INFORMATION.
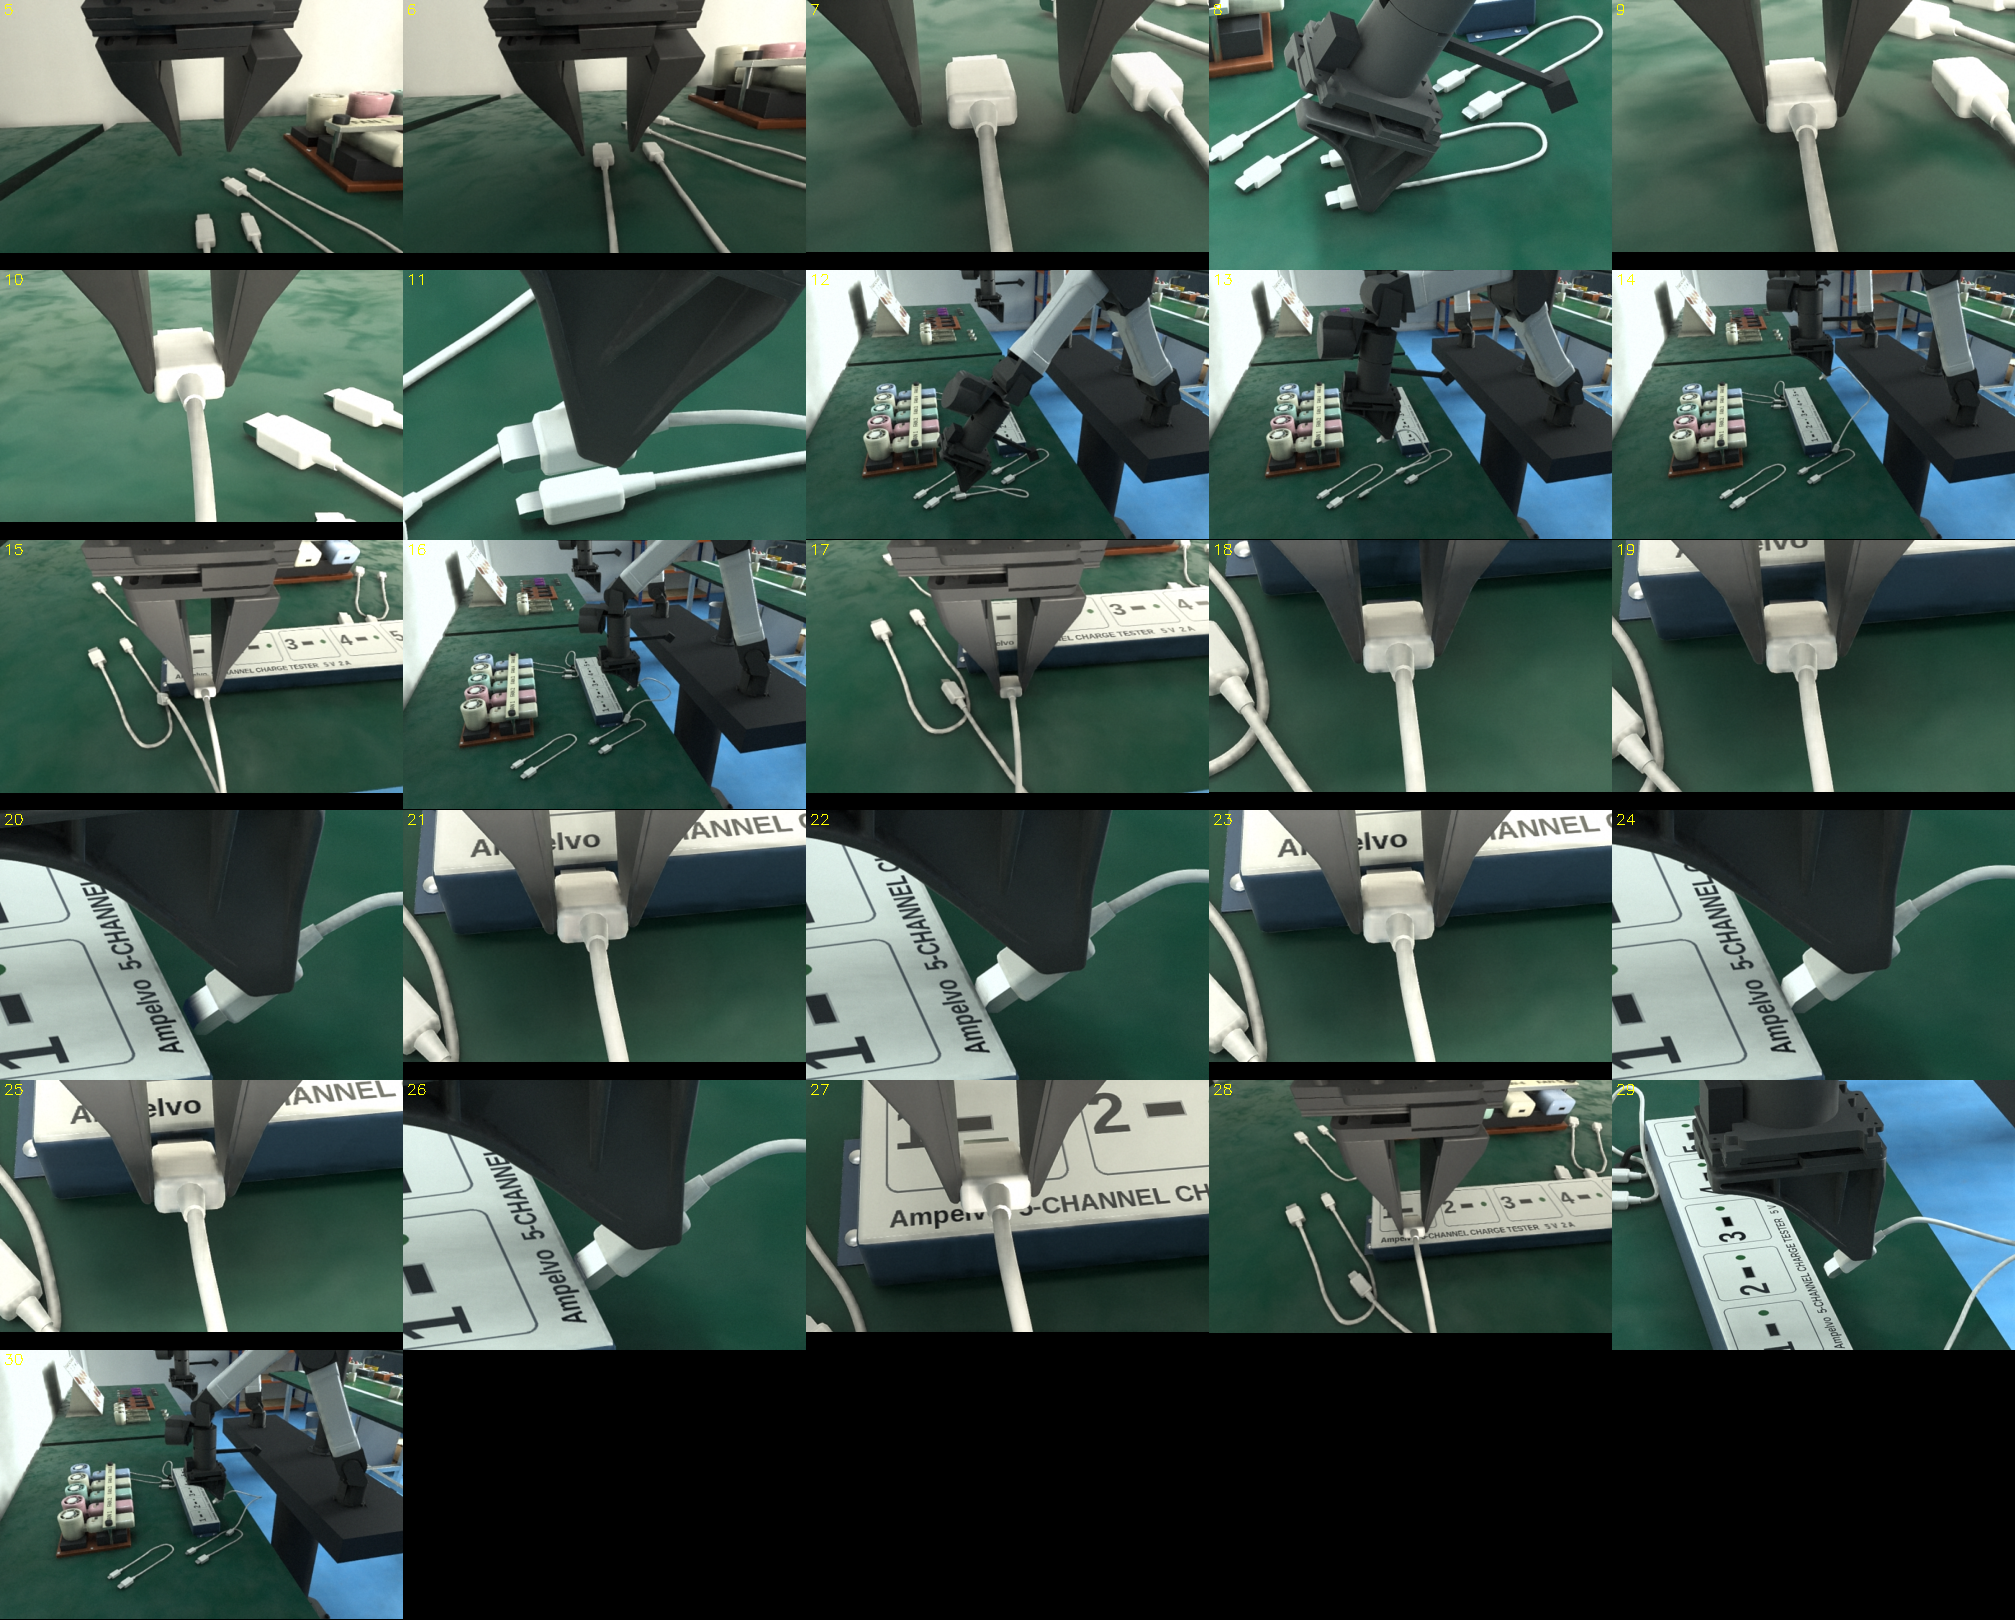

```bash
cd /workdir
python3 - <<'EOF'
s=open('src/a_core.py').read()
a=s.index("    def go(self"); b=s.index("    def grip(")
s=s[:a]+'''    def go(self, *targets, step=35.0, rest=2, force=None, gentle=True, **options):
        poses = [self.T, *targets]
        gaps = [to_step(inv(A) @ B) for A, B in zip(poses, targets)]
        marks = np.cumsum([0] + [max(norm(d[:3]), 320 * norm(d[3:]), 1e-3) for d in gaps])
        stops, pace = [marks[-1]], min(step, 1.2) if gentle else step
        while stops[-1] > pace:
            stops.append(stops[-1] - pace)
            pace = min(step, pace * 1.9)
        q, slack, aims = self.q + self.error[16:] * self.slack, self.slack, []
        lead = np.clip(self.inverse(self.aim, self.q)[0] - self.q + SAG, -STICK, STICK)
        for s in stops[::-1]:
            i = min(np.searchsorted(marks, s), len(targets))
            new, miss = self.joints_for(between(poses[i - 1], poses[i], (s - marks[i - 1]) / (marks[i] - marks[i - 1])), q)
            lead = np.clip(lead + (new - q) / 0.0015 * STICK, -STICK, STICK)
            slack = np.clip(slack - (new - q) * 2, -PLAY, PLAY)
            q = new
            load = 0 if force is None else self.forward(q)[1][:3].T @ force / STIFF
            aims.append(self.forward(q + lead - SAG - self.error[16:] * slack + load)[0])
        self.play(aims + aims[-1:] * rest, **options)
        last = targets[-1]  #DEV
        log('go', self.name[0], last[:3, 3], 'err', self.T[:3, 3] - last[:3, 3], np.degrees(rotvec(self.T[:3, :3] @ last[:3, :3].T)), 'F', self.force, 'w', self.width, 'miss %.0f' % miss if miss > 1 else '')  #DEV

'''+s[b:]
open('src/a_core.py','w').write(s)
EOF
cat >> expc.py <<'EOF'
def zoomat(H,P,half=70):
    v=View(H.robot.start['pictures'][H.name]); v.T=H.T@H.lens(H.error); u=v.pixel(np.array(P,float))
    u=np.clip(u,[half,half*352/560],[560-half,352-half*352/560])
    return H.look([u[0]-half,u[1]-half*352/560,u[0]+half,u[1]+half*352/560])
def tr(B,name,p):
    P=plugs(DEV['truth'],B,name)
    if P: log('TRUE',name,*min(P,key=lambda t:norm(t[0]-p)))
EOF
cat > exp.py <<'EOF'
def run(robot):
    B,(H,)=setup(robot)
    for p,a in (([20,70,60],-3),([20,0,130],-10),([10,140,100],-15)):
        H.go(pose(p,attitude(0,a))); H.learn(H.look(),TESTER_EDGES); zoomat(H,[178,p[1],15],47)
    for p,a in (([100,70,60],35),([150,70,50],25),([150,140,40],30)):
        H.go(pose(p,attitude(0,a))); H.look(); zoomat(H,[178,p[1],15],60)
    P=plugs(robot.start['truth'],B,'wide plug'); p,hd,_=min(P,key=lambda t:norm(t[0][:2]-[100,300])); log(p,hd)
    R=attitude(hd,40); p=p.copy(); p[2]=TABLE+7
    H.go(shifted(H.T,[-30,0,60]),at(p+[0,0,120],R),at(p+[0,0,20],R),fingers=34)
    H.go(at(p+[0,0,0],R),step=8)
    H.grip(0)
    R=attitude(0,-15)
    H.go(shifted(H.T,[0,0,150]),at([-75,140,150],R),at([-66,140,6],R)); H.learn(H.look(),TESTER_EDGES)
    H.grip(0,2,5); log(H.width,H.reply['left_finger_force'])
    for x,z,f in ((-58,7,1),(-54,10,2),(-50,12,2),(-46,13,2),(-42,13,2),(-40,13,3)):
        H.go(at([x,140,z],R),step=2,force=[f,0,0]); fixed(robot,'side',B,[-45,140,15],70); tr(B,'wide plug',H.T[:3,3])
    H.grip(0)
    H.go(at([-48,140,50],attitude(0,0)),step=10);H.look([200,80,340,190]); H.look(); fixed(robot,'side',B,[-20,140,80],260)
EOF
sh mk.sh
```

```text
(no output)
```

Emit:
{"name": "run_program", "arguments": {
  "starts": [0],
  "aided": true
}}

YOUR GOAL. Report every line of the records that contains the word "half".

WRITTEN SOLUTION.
def zoomat(H,P,half=70):
    u=np.clip(u,[half,half*352/560],[560-half,352-half*352/560])
    return H.look([u[0]-half,u[1]-half*352/560,u[0]+half,u[1]+half*352/560])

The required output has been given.